Despite the supply shortfall in the face of strong immigration, Shane Oliver chief economist at AMP is no longer willing to peddle the commonly held narrative that there’s an inevitability about continued house price rises.
With price growth slowing sharply, since reaching a record high in November, Oliver now expects a double dip fall in national average property prices.
Like a lot of economists, Oliver also believes the RBA’s last rate hike was over-cooked, especially given the lagged impact of 13 successive interest rates since 2022, which are only now starting to hit homeowners where they live.
“Home prices reached a record high in November, but price growth is slowing sharply suggesting the rebound may be coming to an end,” said Oliver.
“The combination of slowing home price growth since May (when it peaked at 1.2% month-on-month) and slowing auction clearance rates suggest that housing demand is struggling to keep up with listings.”
What the data is telling us
Oliver also points to CoreLogic home price data for November which saw a further slowing to 0.6% month on month, with Melbourne, Hobart, and Canberra prices down and Sydney price gains slowing to just 0.3% month on month.
Oliver also points to building approvals which remain weak and at around 165,000 annually are well down from the underlying housing demand of around 225,000 annually.

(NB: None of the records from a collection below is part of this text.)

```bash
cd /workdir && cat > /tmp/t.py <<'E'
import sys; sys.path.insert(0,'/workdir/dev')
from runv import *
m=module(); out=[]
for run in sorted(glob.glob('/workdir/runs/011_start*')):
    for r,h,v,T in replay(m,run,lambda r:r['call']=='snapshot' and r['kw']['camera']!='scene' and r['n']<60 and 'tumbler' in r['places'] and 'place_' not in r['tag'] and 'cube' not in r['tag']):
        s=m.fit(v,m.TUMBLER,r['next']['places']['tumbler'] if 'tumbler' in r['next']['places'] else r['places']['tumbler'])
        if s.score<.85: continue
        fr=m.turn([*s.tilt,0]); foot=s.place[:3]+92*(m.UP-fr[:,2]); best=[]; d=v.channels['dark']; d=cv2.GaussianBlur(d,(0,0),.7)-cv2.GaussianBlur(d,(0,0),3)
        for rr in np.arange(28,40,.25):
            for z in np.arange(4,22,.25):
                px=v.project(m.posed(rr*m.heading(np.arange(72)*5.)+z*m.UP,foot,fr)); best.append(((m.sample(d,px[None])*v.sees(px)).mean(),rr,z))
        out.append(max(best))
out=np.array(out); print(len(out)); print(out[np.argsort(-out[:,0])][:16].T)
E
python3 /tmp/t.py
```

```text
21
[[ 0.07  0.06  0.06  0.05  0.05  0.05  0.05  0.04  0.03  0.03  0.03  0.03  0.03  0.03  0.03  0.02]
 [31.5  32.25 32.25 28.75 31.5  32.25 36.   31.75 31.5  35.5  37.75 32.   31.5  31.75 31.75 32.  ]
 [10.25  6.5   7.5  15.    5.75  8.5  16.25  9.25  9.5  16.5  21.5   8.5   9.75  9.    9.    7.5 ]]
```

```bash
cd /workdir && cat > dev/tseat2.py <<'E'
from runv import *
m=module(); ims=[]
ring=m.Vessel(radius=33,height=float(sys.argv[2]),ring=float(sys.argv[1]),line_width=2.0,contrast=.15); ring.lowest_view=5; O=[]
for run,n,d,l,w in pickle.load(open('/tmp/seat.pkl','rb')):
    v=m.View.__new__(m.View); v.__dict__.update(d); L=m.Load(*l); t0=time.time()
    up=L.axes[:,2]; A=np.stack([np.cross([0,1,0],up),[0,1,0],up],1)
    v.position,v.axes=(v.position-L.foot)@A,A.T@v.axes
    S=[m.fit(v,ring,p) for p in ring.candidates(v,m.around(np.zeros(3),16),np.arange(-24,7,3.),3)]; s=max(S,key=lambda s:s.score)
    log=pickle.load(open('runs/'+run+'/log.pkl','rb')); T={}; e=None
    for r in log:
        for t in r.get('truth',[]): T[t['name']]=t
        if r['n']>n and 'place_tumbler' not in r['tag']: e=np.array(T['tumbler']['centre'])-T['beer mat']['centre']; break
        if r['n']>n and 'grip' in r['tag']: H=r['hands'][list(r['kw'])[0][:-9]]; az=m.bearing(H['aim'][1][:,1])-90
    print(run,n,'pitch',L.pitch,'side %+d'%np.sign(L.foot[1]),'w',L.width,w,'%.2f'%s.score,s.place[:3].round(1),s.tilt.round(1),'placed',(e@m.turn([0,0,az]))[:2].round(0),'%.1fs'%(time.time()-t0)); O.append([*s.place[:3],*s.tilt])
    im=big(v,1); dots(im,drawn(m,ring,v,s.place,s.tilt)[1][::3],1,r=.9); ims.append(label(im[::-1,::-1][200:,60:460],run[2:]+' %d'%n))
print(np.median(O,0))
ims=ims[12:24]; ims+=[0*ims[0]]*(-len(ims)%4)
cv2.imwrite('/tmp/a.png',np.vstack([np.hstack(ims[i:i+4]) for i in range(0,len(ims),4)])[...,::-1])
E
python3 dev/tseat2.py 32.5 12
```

Equally unimpressive was growth in housing credit, which remains well down from recent boom time levels consistent with the rebound in home prices this year (coming on low volumes) which suggests a lack of conviction.
Over the next 12 months, Oliver expects to see a further easing in inflation pressure and central banks moving to get off the brakes.
Despite Australian inflation being well above the circa 3% year-on-year rates that apply in the US, Canada and Europe, Oliver reminds the market that Australian inflation lagged on the way up and peaked three to six months later – partly reflecting the slower reopening from covid in Australia.
Given that it’s doing the same on the way down, he sees no reason to be alarmed that it’s currently higher.
“With monthly rises in November and December 2022 of 0.9% month on month and 1.5% month on month to drop out respectively in the next two months CPI releases, we are likely to see monthly inflation with a three in front of it by year end,” said Oliver.
Home prices to fall by around 5% in 2024
However, in light of sticky services inflation, still high recession risk, China worries and geopolitical risks he expects to see a few significant bumps along the way.
To reflect the lagged impact of the rise in bond yields on valuations, Oliver expects unlisted commercial property and infrastructure to deliver soft returns. Meantime, commercial property returns are likely to remain negative as “work from home” continues to hit space demand as leases expire.
“With the lagged impact of high interest rates appearing to get the upper hand again we now expect national average home prices to fall around 5% in 2024,” said Oliver.
“The supply shortfall should prevent a sharper fall and we expect a wide dispersion with prices still rising in Adelaide, Brisbane and Perth but sharper falls in Sydney and Melbourne.”
While highly unlikely, Oliver also notes a deep recession and sharply higher unemployment would risk pushing prices below their January 2023 low.